Vocational education is not a silver bullet for youth unemployment or economic development. Almost no countries outside Europe have strong mass vocational education systems. It is difficult to get vocational education right.
The location of TVET colleges in the broader skill formation system puts them in an almost impossible position between a generally weak school system, a relatively strong university system, and a low-growth economy with chronically high unemployment.
The pull of universities is strong because a degree vastly increases employment prospects. So those who can, head to university.
University student numbers have been deliberately and substantially increased over the past 30 years. This leaves TVET colleges to take students with generally weak school results.
This structural problem can’t be quickly or easily solved. But we need to face the fact that it is South Africa’s reality.
Specialised training needed
TVET colleges must be strengthened so they can provide niche, high-quality training to counter the reality of their students’ weak prior educational achievements. This is expensive, but worth it if it produces the skilled artisans the economy needs.
Second, the colleges have had to deal with a shifting set of qualifications and quality assurance arrangements, associated with changing curriculum and assessment models, intake periods and funding mechanisms.
The “N” qualifications are, today, trimester offerings emerging from the old apprenticeship system. In the past, students would attend technical college for three months to learn theory followed by nine months in the workplace. By design, these three-month courses have no practical component because students do the practical in the workplace. The old system included a nationally prescribed curriculum and examinations.
The system’s decline dates back to the late apartheid era. When the old apprenticeship system began to be discarded in the 1980s, courses became full-time. By 1994, the apprenticeship system was tiny, and work placements were rare. Programmes offered by colleges became separated from the remains of the apprenticeship system.
In the late 1990s and early 2000s, the labour minister announced the replacement of apprenticeships with a new system of learnerships, against outcomes-based national qualifications registered on a national framework.
Public and private institutions offering these qualifications would have to be accredited by the relevant Sector Education and Training Authorities (Setas), reporting at the time to the minister of labour.
The NCV system
A new qualification, the National Certificate Vocational (NCV) was developed by the Department of Education as an alternative to matric. However, employers did not want to let go of the apprenticeship system for a new approach they didn’t know or trust. So the “N” trimester qualifications and the apprenticeship system were not phased out.
Employers viewed the NCV as both too general to meet their specific needs, and not general enough to allow for foundational learning skills to be developed. Colleges were poorly prepared to teach the NCV; students were poorly prepared to enrol for it, and throughput rates were disastrous.
The framework changed in 2009, creating a new body, the Quality Council for Trades and Occupations (QCTO). It developed new occupational qualifications, and the quality assurance arrangements changed again. So colleges had to be accredited by the QCTO while in many cases still working through the Setas.
Confused? Imagine working in a college at the receiving end of constant criticism for poor throughput and failing to meet the needs of the economy.
At the same time, the qualifications and quality assurance arrangements led to the third problem area – institutional form and funding mechanisms.
A question of funding
Two completely different sets of institutional logic operate in the same institutions simultaneously: a bureaucratic delivery model and an aspirational entrepreneurial one.

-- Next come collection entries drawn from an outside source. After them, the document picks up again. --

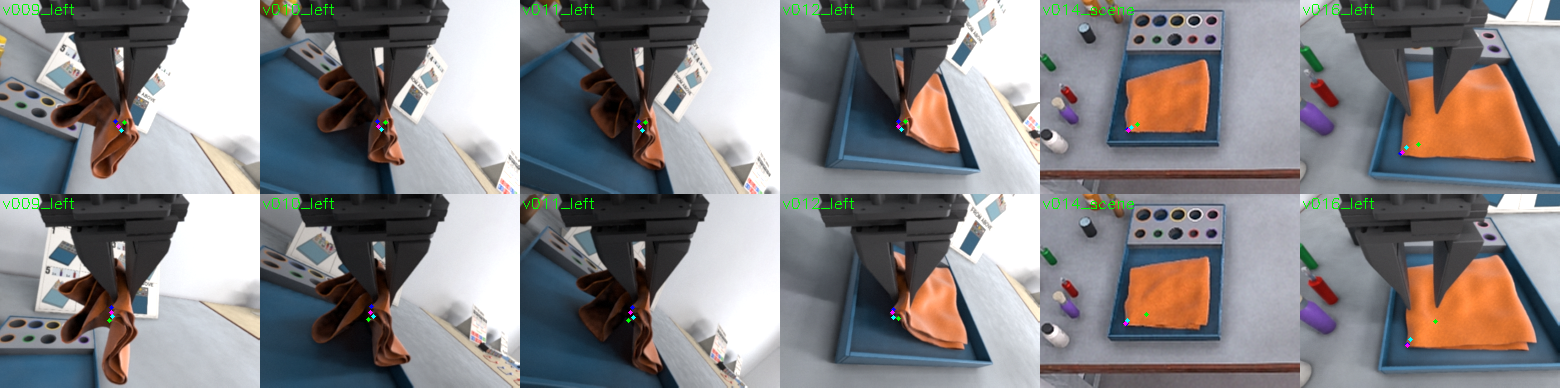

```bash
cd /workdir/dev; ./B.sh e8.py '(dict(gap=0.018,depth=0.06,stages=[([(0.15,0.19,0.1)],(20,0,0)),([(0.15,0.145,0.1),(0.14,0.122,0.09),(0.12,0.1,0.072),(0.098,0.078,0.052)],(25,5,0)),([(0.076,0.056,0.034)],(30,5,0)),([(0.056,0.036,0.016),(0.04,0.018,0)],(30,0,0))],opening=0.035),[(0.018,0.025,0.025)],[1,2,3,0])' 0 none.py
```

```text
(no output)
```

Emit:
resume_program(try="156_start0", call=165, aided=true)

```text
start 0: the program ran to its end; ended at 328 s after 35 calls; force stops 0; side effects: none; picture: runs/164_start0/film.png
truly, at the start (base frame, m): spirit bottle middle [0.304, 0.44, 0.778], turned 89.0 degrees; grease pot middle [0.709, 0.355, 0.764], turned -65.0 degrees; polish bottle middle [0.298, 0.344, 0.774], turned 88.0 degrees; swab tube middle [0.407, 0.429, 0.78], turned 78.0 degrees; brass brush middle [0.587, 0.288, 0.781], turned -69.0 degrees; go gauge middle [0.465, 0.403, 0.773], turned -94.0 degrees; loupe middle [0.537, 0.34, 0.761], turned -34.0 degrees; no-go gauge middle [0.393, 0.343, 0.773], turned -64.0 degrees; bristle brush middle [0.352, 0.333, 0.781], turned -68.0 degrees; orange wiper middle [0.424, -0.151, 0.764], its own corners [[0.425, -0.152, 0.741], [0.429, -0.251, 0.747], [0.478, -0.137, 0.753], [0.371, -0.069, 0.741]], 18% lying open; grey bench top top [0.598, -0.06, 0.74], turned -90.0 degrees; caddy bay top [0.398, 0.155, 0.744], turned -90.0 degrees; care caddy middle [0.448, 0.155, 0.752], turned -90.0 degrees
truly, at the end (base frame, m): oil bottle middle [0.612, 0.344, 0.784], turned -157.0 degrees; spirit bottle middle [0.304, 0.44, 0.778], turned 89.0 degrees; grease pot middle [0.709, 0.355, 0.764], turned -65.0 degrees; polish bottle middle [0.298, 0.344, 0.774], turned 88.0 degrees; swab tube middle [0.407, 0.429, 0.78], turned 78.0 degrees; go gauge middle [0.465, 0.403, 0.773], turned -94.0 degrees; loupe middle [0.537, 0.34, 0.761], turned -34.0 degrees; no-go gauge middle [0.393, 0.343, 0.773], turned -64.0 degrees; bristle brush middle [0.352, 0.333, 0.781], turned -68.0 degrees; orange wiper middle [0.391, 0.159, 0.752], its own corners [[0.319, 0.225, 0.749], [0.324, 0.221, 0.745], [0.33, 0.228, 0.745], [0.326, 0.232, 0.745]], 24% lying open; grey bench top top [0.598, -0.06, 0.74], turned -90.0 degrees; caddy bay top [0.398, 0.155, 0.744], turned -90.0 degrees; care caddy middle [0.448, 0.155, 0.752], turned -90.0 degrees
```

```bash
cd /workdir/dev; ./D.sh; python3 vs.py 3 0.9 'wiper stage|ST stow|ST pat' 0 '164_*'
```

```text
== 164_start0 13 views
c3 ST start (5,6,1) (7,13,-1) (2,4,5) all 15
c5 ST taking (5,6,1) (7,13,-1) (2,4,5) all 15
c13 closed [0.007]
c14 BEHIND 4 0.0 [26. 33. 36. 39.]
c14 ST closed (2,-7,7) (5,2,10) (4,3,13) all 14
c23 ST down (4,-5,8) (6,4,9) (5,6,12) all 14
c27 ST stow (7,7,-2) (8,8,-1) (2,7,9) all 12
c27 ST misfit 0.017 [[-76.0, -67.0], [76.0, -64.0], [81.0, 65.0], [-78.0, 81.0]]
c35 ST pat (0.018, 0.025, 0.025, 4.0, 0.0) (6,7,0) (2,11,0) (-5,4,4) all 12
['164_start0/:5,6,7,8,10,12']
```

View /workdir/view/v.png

They exist side by side because of how funding works. Colleges manage this by creating separate units, centres or components that operate according to the relevant logic of each model.
The N and NCV qualifications are funded through teacher posts, and managed and examined by the Department of Higher Education and Training against learner enrolment targets it sets. The occupational qualifications require colleges to be accredited and apply for funding through the skills levy.
The latter model assumes private and public education and training providers are nimble institutions, able to adopt programme offerings based on annual funding windows. This is difficult for any educational institution because it does not allow forward planning and hiring staff with appropriate expertise in long-term appointments.
Any substantive educational programme takes time to design, offer and lead students to a qualification. Making programmes dependent on short-term funding is particularly difficult for weak institutions, but even when they are strong, they struggle. In the training context, labour market responsiveness should be seen in the medium and not the short term.
The challenge is that colleges serving mostly poor students with weak educational achievement carry an enormous burden of expectations within the context of constant policy reform and muddled governance and funding.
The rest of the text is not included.